Bacon, tomatoes, lettuce, and avocado ranch combine in a colorful, satisfying pasta salad for summer gatherings.
# Ingredient List:
→ Pasta
01 - 12 ounces rotini or fusilli pasta
02 - Salt, for boiling water
→ BLT Components
03 - 6 slices bacon
04 - 2 cups chopped romaine lettuce
05 - 1 cup cherry tomatoes, halved
→ Avocado Ranch Dressing
06 - 1 ripe avocado, peeled and pitted
07 - 1/2 cup mayonnaise
08 - 1/4 cup sour cream
09 - 2 tablespoons fresh lemon juice
10 - 2 tablespoons fresh chives, chopped
11 - 2 tablespoons fresh dill, chopped
12 - 1 garlic clove, minced
13 - 1/4 teaspoon onion powder
14 - 1/4 teaspoon salt
15 - 1/4 teaspoon black pepper
16 - 2 to 3 tablespoons milk, as needed for thinning
→ Optional Additions
17 - 1/4 cup thinly sliced red onion
18 - Extra chopped avocado, for garnish
# How to Prepare:
01 - Bring a large pot of salted water to a rolling boil. Cook the rotini or fusilli according to package instructions until al dente. Drain thoroughly and rinse under cold water to halt cooking and cool. Set aside.

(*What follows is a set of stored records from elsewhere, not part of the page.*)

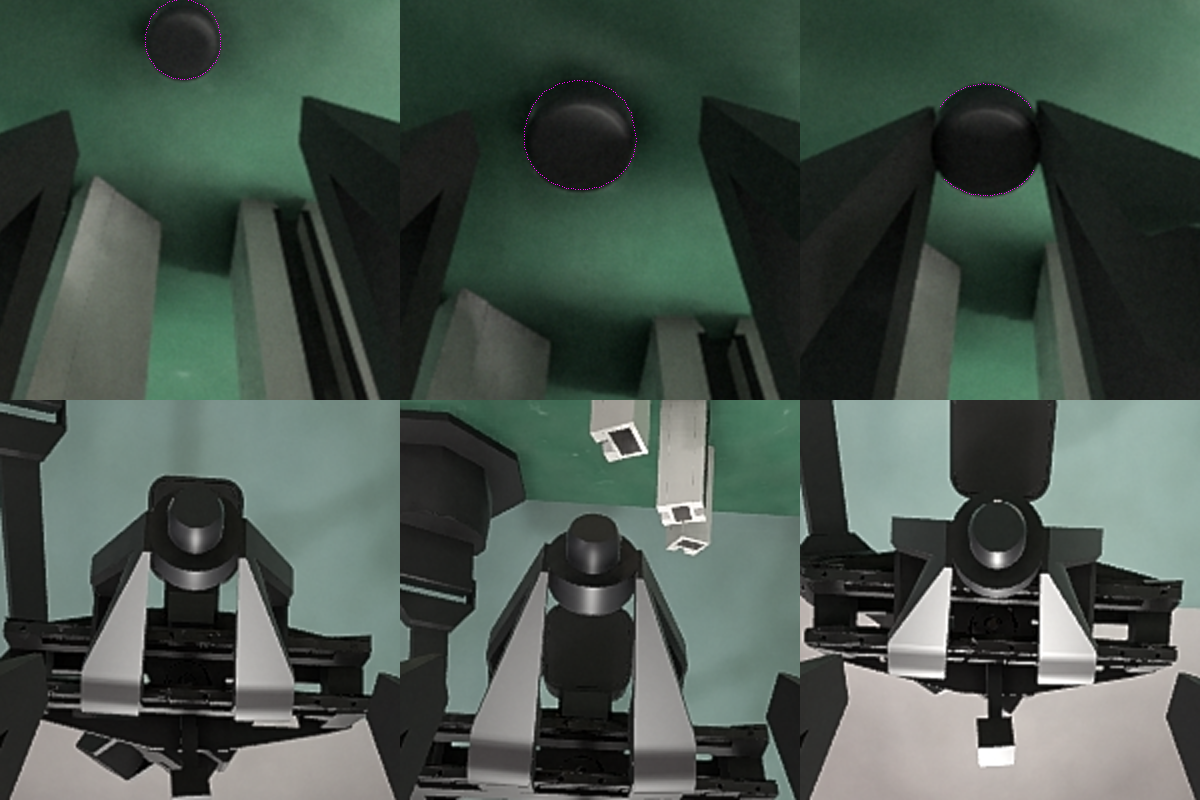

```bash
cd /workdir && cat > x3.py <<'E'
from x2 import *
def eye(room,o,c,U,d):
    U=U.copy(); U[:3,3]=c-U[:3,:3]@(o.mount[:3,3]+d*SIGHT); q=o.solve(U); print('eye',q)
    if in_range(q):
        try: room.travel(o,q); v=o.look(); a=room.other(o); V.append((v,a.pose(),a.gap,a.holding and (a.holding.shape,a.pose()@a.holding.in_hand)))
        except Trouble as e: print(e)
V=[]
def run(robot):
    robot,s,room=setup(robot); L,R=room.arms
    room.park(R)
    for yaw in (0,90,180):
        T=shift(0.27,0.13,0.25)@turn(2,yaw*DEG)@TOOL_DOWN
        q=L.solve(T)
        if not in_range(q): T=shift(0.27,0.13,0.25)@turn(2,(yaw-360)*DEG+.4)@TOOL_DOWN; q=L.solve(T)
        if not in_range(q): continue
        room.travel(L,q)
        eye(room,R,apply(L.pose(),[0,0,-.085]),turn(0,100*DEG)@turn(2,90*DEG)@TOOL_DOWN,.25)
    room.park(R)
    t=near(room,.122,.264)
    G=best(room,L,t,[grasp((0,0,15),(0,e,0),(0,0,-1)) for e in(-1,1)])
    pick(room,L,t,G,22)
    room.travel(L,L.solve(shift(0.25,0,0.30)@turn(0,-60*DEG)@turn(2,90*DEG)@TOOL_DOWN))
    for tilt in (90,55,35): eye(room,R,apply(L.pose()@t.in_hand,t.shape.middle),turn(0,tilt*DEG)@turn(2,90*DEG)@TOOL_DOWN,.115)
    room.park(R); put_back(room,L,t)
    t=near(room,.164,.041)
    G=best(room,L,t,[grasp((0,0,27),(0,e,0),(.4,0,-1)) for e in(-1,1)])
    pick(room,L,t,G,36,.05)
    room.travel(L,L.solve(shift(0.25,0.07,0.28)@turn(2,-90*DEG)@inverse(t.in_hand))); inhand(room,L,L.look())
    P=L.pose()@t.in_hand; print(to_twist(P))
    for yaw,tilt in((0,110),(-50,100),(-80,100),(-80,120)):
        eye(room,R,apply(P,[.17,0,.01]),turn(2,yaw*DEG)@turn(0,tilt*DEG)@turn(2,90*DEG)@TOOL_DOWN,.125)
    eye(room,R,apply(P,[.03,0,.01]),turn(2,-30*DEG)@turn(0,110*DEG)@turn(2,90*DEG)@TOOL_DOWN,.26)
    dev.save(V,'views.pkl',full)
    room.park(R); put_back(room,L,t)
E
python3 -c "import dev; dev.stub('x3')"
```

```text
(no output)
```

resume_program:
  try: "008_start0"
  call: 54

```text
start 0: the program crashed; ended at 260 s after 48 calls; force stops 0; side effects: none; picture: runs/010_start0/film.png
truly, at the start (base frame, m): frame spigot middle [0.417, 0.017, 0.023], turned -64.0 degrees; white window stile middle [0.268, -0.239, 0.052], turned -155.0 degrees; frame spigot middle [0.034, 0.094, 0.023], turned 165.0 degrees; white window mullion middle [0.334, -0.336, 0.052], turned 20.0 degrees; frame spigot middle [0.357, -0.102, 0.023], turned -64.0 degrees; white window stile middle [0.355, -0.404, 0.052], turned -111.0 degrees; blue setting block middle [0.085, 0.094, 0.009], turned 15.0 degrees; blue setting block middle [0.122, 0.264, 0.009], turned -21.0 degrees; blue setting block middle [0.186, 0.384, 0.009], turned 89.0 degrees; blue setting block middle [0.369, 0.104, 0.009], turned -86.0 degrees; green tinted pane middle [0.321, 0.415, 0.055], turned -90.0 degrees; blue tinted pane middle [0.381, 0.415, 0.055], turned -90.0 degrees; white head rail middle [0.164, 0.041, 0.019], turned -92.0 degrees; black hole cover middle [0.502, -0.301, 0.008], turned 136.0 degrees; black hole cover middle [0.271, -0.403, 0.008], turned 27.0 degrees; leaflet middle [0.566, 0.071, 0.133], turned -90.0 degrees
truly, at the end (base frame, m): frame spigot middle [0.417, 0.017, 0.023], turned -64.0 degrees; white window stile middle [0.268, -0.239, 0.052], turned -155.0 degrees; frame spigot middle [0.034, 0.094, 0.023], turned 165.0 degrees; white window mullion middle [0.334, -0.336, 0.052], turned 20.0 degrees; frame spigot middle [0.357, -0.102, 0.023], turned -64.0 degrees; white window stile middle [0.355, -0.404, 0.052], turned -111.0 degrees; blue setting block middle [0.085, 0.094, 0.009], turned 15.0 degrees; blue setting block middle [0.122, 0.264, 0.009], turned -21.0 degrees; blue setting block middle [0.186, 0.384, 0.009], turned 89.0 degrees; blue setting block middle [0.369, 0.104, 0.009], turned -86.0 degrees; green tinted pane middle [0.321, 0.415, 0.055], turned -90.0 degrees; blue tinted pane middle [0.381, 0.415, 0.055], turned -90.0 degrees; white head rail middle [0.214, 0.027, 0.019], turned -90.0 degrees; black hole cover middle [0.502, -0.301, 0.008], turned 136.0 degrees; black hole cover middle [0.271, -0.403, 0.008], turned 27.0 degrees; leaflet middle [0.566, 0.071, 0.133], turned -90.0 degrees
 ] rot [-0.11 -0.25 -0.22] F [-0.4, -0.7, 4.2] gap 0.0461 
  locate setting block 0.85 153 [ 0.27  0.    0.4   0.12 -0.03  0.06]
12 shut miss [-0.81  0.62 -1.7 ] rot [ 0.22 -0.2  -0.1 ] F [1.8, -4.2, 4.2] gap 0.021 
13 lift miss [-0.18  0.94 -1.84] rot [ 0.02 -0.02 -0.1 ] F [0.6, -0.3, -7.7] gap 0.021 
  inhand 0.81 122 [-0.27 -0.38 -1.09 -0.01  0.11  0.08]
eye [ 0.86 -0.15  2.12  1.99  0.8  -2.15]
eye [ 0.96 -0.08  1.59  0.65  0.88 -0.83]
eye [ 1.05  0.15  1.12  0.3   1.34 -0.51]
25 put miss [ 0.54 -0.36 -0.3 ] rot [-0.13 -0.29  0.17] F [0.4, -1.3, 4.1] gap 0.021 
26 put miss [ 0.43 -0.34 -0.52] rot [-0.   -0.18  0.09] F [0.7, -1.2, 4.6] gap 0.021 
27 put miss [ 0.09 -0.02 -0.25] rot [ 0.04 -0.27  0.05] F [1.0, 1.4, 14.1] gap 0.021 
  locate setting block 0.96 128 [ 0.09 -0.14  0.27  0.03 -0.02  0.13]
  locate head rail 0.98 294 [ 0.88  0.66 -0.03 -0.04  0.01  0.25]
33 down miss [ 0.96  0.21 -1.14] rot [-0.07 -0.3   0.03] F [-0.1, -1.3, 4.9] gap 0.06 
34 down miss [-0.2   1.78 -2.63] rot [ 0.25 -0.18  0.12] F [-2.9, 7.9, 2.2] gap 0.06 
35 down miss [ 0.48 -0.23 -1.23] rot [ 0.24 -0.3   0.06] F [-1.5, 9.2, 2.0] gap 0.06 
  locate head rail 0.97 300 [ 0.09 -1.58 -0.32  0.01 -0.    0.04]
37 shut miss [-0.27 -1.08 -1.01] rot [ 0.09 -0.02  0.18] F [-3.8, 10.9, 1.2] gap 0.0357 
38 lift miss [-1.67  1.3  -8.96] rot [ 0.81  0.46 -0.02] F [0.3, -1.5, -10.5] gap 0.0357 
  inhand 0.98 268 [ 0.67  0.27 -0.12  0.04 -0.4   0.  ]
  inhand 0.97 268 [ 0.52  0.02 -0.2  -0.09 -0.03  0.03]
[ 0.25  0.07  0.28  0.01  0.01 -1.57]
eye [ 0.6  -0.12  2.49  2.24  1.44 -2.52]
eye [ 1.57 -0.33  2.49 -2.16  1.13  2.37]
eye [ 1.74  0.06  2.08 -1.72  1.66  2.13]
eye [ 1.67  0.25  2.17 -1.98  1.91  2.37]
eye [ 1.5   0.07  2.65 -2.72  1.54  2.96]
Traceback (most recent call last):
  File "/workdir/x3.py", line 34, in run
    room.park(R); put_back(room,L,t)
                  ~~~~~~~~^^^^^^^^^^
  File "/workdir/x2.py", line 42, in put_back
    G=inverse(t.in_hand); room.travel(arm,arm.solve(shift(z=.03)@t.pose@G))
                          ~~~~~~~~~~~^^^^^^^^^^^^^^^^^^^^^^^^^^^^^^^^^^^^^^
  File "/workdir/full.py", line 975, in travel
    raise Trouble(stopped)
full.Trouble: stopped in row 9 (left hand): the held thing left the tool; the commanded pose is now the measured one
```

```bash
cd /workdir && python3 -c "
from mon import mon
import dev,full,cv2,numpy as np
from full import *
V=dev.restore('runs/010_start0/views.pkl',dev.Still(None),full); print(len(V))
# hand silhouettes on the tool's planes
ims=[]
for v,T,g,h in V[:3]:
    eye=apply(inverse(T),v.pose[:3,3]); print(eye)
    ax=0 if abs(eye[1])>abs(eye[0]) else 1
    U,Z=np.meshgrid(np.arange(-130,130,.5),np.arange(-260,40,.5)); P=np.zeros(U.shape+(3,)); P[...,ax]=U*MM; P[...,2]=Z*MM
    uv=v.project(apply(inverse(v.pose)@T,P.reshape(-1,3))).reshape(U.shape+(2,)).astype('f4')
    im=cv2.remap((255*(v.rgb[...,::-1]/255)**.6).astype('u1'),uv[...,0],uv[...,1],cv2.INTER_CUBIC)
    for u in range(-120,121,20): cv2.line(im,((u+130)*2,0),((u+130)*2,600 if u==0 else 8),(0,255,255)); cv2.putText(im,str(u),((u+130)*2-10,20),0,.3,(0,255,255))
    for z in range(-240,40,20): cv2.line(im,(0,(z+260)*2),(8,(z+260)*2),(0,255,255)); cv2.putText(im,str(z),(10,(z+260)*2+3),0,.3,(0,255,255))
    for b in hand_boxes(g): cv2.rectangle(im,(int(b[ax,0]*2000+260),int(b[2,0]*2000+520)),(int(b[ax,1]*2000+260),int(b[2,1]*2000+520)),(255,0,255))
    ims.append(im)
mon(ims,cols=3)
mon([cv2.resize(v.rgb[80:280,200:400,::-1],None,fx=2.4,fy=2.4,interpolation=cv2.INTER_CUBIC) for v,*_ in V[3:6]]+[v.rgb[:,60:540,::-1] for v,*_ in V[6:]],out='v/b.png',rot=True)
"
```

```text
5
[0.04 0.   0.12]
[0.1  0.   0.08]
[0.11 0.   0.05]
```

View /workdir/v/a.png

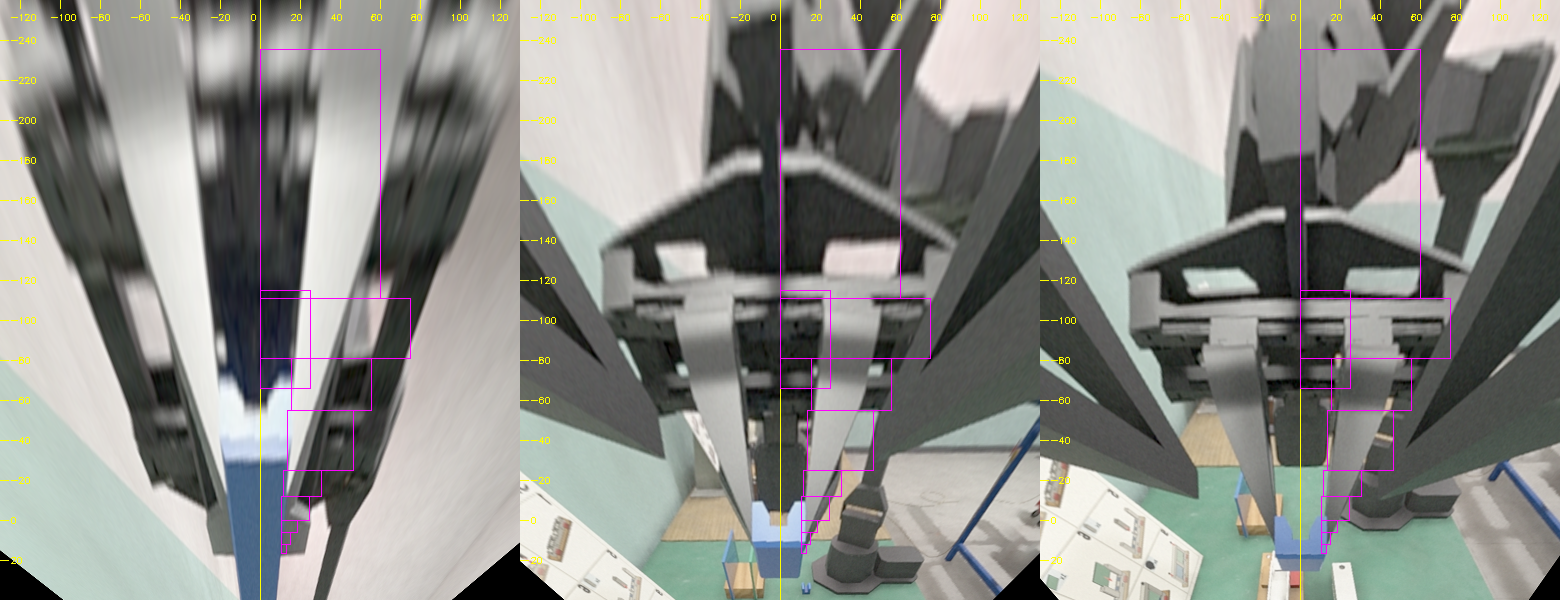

02 - Heat a skillet over medium heat. Arrange bacon slices in a single layer and cook until crisp. Transfer to a plate lined with paper towels. When cooled, chop into bite-sized pieces.
03 - In a blender or food processor, combine avocado, mayonnaise, sour cream, lemon juice, chives, dill, garlic, onion powder, salt, and black pepper. Blend until smooth and creamy. Add milk gradually, one tablespoon at a time, blending until the dressing reaches desired consistency.
04 - In a large mixing bowl, add cooled pasta, chopped bacon, chopped romaine lettuce, halved cherry tomatoes, and optional sliced red onion. Pour the freshly prepared avocado ranch dressing over the mixture and gently toss to evenly coat.
05 - Garnish with additional chopped avocado and chives if desired. Serve immediately, or refrigerate for 30 minutes to allow flavors to meld.